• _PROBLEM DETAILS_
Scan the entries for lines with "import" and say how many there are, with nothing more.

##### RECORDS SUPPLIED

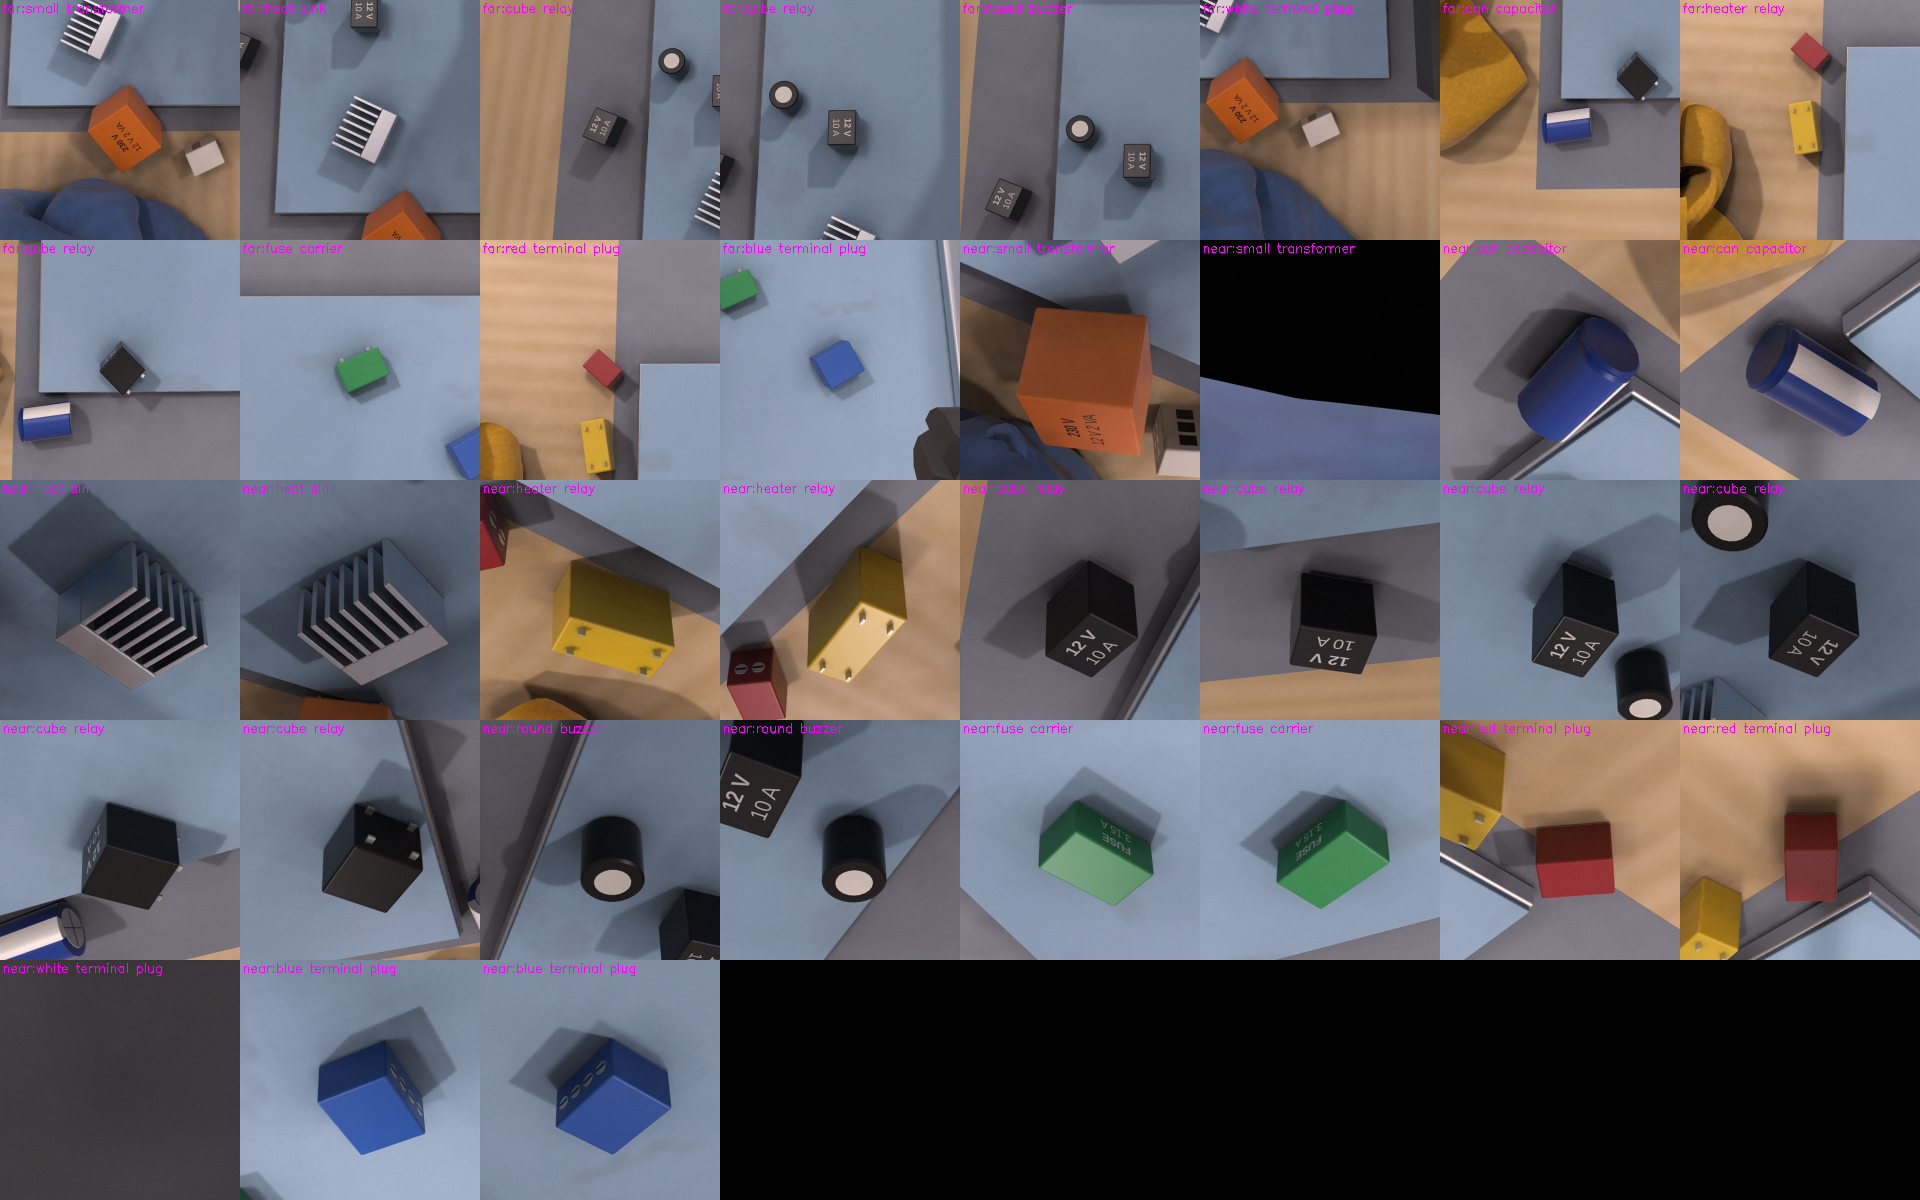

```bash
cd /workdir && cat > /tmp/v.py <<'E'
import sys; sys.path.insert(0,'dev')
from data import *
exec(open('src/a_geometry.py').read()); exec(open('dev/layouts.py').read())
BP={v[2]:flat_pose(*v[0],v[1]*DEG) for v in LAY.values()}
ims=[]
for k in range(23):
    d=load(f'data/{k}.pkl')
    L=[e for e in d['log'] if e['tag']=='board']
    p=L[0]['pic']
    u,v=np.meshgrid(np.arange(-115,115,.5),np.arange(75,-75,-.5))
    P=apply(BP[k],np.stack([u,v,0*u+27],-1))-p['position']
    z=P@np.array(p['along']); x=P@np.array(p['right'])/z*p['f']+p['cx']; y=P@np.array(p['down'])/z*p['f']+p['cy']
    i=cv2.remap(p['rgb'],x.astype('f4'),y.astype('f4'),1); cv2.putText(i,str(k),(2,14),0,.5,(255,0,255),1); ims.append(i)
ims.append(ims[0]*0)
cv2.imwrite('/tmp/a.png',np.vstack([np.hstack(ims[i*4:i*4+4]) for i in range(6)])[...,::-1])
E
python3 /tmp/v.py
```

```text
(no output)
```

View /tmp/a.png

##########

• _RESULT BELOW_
2